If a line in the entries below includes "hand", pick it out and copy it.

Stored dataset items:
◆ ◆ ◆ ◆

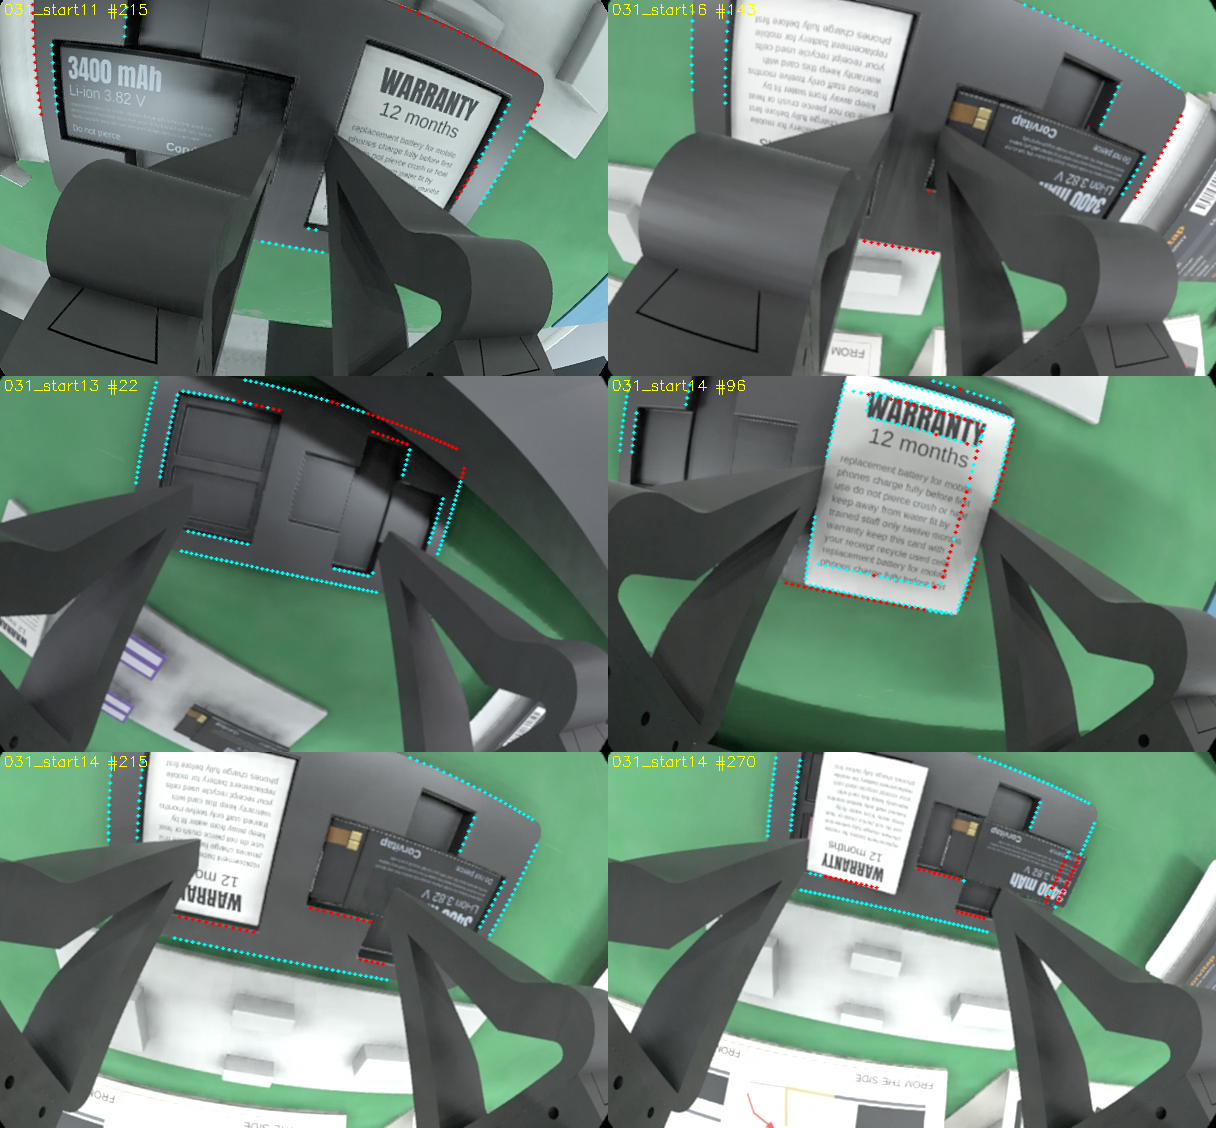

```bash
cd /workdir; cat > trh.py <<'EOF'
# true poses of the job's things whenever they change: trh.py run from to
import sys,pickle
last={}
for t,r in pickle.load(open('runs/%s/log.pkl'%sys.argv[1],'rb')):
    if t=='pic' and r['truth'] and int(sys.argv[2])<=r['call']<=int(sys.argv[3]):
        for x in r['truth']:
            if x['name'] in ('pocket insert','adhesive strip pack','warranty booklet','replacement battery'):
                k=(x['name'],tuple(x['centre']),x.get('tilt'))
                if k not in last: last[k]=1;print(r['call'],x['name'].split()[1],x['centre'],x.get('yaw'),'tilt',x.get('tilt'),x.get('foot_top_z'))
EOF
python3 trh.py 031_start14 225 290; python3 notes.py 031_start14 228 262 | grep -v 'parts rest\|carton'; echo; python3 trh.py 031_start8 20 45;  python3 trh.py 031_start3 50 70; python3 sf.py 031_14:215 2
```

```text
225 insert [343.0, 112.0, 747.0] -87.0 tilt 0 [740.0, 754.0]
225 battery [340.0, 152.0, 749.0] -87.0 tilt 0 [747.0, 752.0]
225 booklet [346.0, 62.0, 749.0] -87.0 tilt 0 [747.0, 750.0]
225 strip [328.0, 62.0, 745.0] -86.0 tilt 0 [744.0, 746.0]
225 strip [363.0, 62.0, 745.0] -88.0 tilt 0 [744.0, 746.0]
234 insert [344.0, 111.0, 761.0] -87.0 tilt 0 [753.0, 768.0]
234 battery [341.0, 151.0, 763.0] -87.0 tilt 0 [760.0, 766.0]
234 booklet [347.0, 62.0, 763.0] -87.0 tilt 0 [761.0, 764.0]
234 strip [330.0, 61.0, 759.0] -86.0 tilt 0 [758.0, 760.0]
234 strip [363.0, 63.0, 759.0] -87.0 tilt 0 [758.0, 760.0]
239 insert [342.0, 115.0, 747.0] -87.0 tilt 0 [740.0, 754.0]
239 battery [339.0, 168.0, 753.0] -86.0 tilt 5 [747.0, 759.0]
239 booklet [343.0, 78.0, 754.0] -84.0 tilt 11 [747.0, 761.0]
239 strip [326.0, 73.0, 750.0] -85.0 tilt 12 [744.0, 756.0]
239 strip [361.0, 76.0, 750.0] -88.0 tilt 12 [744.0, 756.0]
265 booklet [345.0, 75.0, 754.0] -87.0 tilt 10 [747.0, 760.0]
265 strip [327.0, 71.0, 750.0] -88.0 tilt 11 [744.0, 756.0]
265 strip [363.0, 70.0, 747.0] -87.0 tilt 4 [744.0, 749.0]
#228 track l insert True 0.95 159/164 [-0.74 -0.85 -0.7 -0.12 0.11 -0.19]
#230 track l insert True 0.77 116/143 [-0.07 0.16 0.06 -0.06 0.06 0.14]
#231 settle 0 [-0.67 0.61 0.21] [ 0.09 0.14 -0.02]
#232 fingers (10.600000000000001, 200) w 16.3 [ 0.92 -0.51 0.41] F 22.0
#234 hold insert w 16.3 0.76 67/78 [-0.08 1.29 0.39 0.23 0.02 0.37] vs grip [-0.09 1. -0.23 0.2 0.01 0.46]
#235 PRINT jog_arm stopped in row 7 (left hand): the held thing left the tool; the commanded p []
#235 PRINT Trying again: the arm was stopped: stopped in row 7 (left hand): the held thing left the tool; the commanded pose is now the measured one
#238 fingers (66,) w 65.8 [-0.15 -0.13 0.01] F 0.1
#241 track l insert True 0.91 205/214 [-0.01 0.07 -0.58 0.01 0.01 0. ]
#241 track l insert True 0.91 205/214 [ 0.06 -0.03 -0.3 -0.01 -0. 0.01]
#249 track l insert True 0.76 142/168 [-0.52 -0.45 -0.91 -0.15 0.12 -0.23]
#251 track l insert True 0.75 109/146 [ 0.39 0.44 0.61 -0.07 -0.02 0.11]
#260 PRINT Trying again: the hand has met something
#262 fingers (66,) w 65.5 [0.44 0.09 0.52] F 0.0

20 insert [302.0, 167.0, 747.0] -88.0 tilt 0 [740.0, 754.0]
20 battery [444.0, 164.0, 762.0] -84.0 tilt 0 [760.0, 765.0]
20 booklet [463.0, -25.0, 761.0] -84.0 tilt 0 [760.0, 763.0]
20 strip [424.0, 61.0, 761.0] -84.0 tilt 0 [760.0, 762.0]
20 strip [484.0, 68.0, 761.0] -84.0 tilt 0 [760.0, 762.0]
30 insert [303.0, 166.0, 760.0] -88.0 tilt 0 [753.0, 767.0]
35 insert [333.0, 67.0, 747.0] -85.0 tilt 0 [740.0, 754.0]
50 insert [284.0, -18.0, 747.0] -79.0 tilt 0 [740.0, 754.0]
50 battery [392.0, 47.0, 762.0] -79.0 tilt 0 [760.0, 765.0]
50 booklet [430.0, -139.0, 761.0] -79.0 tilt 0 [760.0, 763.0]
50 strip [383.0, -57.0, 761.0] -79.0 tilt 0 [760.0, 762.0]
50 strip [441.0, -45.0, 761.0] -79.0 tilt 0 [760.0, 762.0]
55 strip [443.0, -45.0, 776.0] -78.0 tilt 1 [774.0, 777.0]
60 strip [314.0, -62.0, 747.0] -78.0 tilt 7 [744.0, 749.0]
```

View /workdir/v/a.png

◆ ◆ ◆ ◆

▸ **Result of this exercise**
#235 PRINT jog_arm stopped in row 7 (left hand): the held thing left the tool; the commanded p []
#235 PRINT Trying again: the arm was stopped: stopped in row 7 (left hand): the held thing left the tool; the commanded pose is now the measured one
#260 PRINT Trying again: the hand has met something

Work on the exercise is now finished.